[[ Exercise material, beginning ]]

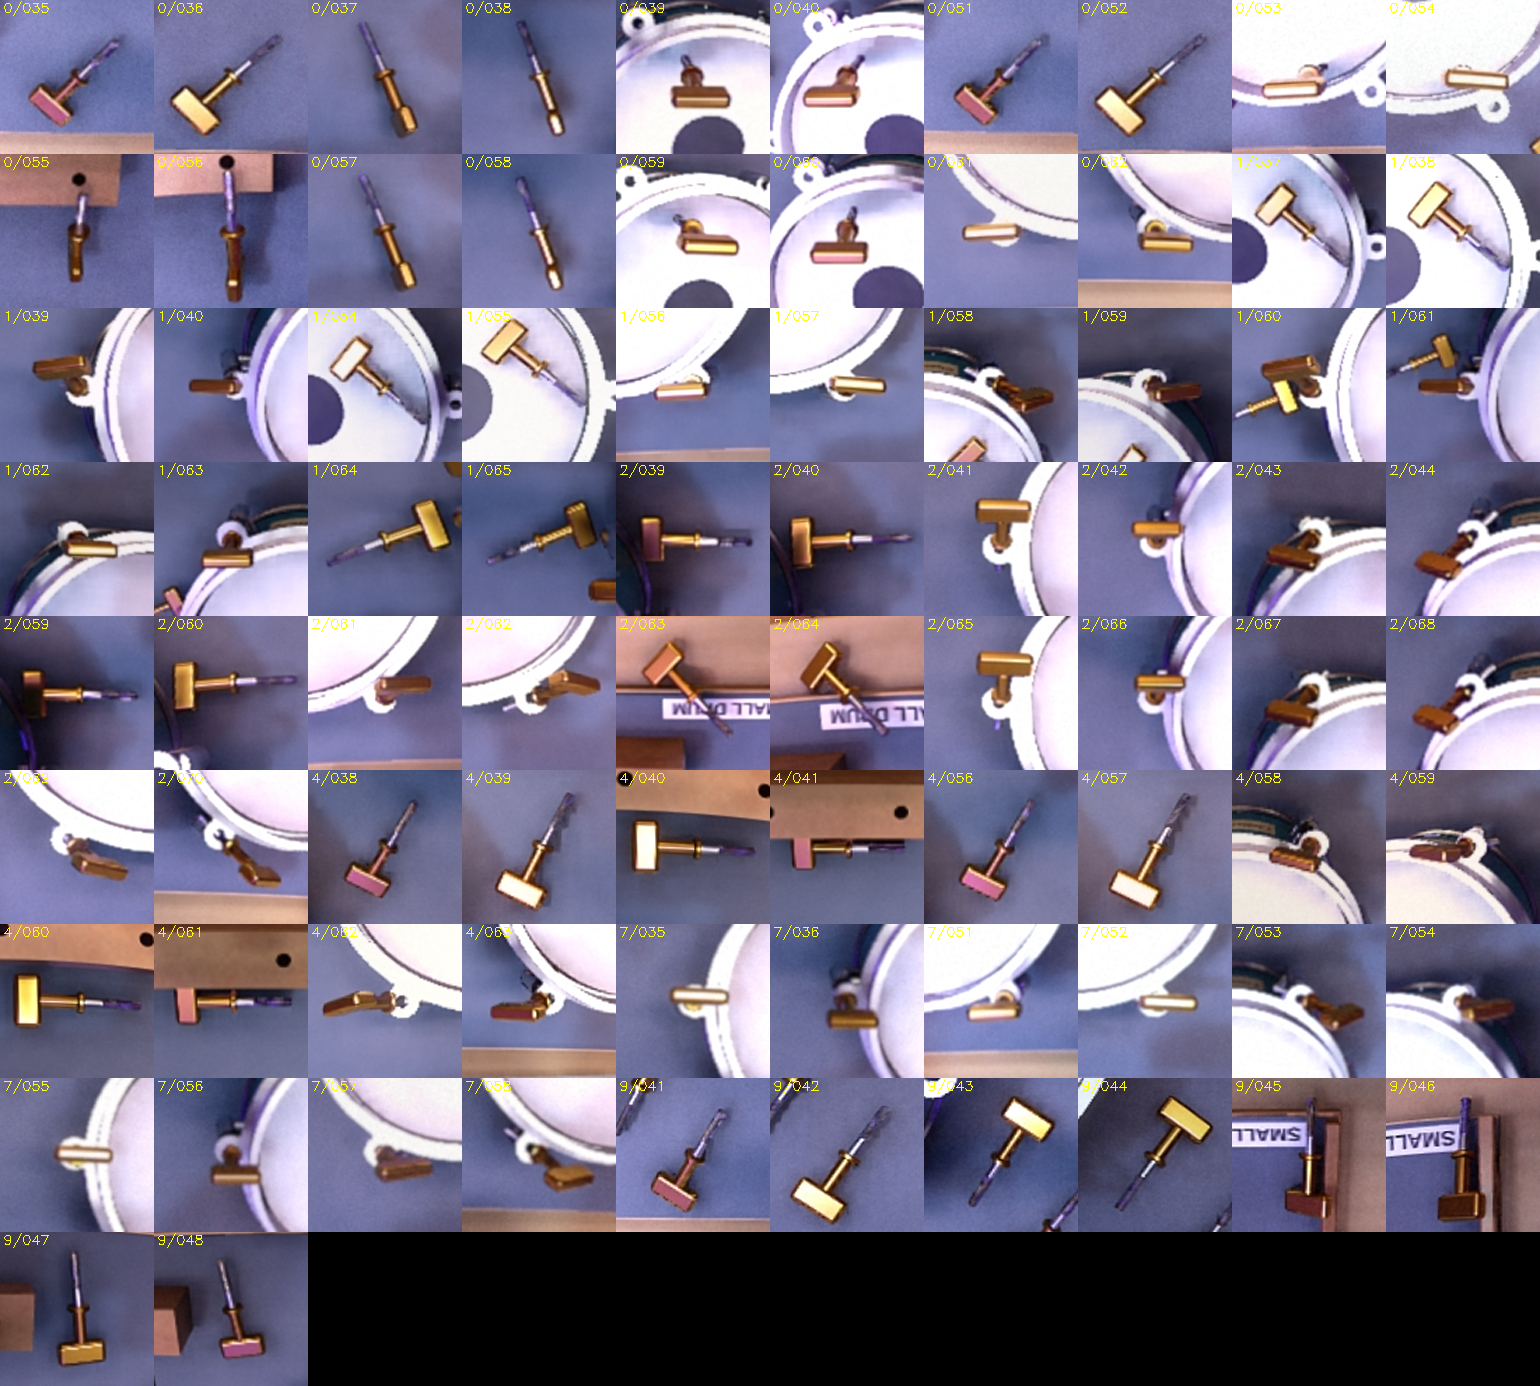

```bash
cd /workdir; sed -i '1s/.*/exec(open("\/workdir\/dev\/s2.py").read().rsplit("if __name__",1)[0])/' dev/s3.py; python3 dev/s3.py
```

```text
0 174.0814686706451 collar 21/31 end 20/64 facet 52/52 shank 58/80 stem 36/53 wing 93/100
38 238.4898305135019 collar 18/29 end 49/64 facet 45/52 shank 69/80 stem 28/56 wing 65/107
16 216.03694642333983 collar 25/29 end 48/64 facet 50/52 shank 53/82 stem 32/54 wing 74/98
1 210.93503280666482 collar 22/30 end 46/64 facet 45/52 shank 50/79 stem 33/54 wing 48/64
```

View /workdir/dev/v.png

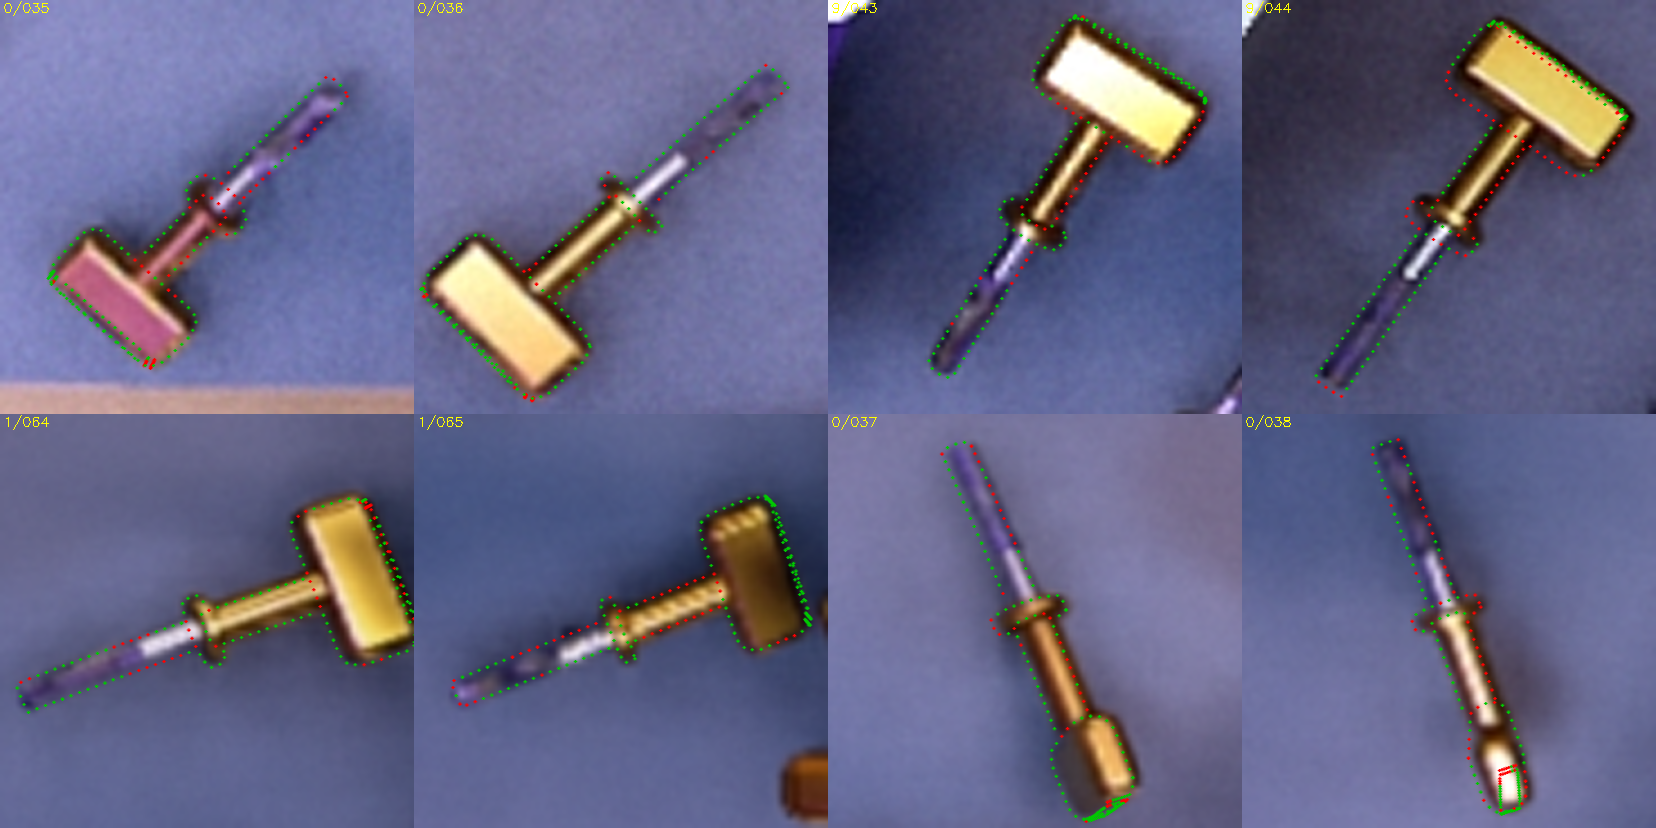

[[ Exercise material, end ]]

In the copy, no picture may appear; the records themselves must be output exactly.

```bash
cd /workdir; sed -i '1s/.*/exec(open("\/workdir\/dev\/s2.py").read().rsplit("if __name__",1)[0])/' dev/s3.py; python3 dev/s3.py
```

```text
0 174.0814686706451 collar 21/31 end 20/64 facet 52/52 shank 58/80 stem 36/53 wing 93/100
38 238.4898305135019 collar 18/29 end 49/64 facet 45/52 shank 69/80 stem 28/56 wing 65/107
16 216.03694642333983 collar 25/29 end 48/64 facet 50/52 shank 53/82 stem 32/54 wing 74/98
1 210.93503280666482 collar 22/30 end 46/64 facet 45/52 shank 50/79 stem 33/54 wing 48/64
```

View /workdir/dev/v.png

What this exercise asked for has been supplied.